Monday, September 2, 2013

Whoa There Big Fella

I was on a roll there for a few days. Today Mister Fatigue has come home to roost.

I didn't get up until 9:00 this morning. During the day I've taken three fairly long naps and I still feel tired. It's 9:00 PM now and I'm ready to go to bed.

I've also only been getting in about 1500 calories per day. I need to make an effort to bump that up over 2000.

That's all for tonight. I'm tired.

Sunday, September 1, 2013

Here Are My Digits

The patient gateway that Dana Farber uses conveniently makes available all of my lab results along with a bunch of other information. For a while I have been wanting to extract that data and show the changes in my blood measurements over time.

Yesterday Big Sister reminded me that the reason my sinus infection is resolving so slowly and I have thrush again is that I am still immune compromised. The high dose Cisplatin did serious damage to my bone marrow and it will take time to rebuild and start producing white blood cells again. White blood cells are the effectors of the immune system.

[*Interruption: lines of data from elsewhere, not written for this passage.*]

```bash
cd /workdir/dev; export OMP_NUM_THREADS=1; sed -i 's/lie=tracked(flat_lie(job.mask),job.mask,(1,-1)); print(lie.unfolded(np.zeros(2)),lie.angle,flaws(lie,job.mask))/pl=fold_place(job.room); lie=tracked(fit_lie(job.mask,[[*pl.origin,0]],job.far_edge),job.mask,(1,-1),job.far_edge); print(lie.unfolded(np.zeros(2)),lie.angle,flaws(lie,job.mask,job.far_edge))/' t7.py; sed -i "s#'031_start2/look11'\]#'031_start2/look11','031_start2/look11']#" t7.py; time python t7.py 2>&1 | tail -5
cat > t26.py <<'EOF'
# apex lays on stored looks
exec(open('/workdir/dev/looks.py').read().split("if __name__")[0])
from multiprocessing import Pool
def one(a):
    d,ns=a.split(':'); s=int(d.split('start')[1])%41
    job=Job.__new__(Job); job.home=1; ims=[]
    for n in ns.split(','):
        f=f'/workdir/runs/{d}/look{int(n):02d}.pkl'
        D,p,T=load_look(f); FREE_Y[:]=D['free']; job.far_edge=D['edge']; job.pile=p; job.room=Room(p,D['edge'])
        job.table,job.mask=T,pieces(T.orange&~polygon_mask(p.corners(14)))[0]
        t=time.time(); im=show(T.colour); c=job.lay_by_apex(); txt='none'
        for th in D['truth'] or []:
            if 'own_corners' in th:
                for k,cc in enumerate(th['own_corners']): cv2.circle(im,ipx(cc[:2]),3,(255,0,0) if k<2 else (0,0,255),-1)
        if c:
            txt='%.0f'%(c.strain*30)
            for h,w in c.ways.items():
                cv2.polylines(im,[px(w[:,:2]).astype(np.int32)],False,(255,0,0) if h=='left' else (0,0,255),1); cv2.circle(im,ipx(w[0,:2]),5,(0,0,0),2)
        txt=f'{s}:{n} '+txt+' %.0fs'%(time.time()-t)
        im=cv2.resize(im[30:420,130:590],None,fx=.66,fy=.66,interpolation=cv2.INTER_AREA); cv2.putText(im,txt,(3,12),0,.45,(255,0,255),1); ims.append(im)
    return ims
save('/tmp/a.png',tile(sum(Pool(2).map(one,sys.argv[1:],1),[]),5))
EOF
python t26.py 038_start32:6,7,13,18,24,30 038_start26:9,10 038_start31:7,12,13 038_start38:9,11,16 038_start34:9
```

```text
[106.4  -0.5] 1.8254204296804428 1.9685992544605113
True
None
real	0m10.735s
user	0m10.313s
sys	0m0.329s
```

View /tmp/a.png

That conversation prompted me to go look at the numbers and sure enough, my white counts are pretty low. I have to remember that and be careful to wash my hands after being in public, etc. It also means I shouldn't attempt to ride the subway to work any time soon.

This morning I spent a couple of hours extracting the data and putting it in a spreadsheet, which you can see here. The pink color indicates a measurement is outside the normal range. The normal range is shown in the 2nd and 3rd columns.

I've also added a "Labs" link to the right side navigation bar that you can see if you are viewing the blog in a full-sized browser. I'll try to keep the spreadsheet up to date.